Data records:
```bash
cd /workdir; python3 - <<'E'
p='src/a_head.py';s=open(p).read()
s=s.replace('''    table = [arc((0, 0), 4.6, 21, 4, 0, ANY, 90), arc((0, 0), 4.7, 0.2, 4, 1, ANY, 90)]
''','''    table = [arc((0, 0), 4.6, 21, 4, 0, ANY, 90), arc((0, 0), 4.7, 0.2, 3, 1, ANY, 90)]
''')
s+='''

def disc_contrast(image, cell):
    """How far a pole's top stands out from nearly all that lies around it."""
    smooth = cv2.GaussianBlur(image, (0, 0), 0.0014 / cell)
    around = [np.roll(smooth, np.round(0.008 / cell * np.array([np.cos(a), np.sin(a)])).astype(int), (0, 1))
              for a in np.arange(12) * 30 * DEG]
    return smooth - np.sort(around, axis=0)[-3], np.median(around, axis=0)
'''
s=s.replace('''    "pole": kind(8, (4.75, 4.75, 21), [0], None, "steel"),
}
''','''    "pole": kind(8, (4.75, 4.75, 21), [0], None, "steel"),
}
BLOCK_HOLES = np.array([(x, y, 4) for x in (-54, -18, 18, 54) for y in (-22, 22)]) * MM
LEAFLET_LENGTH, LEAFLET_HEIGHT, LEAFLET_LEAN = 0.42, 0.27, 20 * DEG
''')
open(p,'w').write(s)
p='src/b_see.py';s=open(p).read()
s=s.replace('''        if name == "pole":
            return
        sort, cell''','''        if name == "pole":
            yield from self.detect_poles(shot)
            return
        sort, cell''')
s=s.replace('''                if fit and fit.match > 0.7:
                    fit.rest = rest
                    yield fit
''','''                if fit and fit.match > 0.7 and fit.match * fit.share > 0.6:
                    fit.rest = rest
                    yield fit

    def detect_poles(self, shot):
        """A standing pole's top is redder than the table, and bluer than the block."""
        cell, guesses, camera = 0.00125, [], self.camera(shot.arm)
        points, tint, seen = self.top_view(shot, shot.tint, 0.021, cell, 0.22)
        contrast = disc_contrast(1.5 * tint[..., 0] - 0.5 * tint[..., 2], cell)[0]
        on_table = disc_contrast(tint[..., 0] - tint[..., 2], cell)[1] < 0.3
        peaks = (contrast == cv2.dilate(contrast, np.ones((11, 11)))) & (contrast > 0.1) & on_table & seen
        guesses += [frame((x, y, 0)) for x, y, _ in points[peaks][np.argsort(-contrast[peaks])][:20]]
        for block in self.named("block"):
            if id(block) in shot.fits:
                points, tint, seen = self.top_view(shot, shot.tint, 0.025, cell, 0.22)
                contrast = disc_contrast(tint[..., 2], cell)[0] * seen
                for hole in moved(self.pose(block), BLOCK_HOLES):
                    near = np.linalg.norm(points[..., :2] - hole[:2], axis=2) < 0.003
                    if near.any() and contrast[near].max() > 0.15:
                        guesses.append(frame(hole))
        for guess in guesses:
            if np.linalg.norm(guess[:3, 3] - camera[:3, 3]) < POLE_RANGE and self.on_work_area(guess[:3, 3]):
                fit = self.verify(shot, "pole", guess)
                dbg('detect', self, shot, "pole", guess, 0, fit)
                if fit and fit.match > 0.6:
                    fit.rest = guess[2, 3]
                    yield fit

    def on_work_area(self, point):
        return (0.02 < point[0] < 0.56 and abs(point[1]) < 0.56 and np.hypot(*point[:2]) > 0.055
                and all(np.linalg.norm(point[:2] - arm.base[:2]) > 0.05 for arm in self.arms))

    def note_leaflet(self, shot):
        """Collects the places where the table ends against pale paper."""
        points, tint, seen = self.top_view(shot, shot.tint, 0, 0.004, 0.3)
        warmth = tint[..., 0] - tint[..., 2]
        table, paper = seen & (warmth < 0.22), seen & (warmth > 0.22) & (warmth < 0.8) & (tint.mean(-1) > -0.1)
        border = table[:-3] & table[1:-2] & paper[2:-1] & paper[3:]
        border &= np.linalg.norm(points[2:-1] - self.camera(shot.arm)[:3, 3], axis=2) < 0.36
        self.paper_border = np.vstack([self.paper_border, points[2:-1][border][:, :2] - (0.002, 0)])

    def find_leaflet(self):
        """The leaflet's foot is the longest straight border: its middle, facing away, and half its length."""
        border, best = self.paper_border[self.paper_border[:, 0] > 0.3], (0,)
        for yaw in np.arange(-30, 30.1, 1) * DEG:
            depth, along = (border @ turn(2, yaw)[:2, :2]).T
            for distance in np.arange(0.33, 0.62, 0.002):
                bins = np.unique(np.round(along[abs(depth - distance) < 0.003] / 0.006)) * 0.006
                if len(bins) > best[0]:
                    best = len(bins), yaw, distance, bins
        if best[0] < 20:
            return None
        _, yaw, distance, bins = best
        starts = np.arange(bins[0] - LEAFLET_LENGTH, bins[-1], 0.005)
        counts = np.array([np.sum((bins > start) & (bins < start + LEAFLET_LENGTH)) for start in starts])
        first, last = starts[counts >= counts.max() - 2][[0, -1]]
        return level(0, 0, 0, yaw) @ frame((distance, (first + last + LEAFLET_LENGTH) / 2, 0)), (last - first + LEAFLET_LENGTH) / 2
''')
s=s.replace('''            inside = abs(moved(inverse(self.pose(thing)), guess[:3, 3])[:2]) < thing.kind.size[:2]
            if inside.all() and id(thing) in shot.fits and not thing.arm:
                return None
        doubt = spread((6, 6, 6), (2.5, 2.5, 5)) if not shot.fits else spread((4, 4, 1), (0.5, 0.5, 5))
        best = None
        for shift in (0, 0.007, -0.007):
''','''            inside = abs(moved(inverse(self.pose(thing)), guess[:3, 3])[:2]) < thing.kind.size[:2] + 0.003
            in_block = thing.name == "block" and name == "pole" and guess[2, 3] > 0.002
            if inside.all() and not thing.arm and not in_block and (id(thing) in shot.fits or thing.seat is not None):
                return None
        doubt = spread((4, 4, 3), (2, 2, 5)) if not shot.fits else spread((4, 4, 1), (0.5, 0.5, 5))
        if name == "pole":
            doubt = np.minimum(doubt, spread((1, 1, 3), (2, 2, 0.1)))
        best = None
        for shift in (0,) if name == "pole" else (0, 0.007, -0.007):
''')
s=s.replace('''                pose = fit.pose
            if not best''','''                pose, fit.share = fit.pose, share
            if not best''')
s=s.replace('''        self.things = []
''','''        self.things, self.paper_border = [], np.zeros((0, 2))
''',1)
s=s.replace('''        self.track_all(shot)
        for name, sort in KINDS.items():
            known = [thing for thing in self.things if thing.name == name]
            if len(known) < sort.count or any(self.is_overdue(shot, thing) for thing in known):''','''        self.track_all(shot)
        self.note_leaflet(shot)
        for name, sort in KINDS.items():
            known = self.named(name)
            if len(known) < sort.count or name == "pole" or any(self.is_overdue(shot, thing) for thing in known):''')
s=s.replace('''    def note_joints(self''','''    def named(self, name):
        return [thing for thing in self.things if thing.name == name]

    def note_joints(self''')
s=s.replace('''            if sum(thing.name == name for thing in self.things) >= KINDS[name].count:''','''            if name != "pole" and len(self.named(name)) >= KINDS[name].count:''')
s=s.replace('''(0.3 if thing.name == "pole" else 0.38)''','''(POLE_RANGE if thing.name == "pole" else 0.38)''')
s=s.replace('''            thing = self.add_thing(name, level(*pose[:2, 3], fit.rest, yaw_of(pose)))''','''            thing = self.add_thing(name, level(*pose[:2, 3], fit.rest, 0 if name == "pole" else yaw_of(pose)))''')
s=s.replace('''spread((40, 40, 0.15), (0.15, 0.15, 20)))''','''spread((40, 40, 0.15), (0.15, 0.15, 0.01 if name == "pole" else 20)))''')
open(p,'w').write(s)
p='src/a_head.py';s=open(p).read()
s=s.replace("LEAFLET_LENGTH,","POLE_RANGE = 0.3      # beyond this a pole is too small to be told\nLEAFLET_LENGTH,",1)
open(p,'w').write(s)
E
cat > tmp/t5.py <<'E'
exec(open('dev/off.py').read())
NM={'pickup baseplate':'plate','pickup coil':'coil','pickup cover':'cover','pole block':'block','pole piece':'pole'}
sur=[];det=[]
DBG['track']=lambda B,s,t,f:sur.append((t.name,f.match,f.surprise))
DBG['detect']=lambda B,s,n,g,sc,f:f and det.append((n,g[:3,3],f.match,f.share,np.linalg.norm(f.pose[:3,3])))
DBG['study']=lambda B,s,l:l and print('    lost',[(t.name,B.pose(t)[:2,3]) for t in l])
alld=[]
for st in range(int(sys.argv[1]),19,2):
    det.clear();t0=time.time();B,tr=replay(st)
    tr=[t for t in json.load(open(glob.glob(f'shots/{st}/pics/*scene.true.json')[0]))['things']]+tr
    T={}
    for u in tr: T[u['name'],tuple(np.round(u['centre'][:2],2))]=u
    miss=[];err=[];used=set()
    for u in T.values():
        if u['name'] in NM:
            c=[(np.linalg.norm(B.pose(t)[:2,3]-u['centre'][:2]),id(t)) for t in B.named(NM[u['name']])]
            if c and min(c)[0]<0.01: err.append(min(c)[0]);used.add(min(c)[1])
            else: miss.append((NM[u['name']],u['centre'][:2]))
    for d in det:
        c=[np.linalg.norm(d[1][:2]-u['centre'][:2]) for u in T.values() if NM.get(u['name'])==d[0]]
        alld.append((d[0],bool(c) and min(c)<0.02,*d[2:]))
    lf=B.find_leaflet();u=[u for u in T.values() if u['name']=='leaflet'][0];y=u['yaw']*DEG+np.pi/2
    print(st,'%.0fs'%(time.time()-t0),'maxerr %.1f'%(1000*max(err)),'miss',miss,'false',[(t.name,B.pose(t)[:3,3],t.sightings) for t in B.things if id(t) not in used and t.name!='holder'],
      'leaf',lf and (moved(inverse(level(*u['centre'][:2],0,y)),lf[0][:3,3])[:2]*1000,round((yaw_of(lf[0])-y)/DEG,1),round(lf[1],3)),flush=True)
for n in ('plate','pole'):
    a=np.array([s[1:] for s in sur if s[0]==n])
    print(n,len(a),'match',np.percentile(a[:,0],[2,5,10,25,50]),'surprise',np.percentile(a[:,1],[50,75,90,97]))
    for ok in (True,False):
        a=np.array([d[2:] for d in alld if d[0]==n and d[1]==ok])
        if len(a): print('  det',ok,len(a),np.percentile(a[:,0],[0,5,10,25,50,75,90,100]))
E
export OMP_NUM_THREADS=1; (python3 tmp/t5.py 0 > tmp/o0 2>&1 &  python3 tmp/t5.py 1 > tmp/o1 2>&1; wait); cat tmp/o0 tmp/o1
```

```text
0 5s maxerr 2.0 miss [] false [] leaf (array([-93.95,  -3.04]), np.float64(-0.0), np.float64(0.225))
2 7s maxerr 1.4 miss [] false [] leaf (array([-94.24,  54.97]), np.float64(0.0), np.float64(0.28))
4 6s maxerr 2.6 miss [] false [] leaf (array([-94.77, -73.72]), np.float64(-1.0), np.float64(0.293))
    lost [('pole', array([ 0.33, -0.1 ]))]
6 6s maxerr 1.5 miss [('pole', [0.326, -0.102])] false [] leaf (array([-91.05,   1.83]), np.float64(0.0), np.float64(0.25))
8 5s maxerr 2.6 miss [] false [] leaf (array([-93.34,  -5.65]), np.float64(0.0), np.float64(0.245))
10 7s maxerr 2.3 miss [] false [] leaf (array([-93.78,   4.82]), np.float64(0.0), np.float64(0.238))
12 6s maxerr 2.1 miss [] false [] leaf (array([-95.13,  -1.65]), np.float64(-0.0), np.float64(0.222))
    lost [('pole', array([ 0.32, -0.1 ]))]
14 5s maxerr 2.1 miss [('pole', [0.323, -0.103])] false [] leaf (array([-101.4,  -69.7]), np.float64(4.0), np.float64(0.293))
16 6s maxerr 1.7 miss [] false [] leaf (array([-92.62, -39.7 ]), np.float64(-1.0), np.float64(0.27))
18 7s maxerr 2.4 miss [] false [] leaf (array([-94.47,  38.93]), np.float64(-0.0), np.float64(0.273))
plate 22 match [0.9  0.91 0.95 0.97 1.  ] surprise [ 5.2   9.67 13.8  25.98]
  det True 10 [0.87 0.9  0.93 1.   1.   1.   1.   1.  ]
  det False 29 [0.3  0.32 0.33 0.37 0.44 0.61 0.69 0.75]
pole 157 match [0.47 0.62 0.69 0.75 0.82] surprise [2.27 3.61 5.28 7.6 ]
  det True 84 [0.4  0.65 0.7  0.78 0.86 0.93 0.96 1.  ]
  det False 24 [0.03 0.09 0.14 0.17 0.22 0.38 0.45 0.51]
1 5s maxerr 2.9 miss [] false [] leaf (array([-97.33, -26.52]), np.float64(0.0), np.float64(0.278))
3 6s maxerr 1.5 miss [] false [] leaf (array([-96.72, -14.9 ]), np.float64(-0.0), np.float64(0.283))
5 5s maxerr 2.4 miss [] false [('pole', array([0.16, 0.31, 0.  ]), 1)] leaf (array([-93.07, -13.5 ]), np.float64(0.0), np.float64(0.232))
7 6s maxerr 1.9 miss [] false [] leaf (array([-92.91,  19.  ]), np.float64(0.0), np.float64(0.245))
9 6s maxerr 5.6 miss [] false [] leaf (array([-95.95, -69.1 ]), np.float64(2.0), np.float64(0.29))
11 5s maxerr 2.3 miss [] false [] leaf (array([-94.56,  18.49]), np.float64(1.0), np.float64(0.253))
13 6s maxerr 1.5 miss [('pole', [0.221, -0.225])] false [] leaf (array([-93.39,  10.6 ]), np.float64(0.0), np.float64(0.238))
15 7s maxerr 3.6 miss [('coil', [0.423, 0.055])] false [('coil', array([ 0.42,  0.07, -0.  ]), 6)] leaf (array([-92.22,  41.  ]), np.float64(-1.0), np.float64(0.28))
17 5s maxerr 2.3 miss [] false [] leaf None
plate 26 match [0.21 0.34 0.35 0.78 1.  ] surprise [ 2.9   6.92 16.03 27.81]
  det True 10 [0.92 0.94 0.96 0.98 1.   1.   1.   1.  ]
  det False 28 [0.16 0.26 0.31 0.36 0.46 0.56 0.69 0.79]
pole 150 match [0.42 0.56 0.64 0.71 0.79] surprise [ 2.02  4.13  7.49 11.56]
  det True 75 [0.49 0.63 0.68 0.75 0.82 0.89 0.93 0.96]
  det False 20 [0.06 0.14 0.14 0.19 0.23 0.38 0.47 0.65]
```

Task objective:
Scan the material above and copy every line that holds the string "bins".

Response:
                bins = np.unique(np.round(along[abs(depth - distance) < 0.003] / 0.006)) * 0.006
                if len(bins) > best[0]:
                    best = len(bins), yaw, distance, bins
        _, yaw, distance, bins = best
        starts = np.arange(bins[0] - LEAFLET_LENGTH, bins[-1], 0.005)
        counts = np.array([np.sum((bins > start) & (bins < start + LEAFLET_LENGTH)) for start in starts])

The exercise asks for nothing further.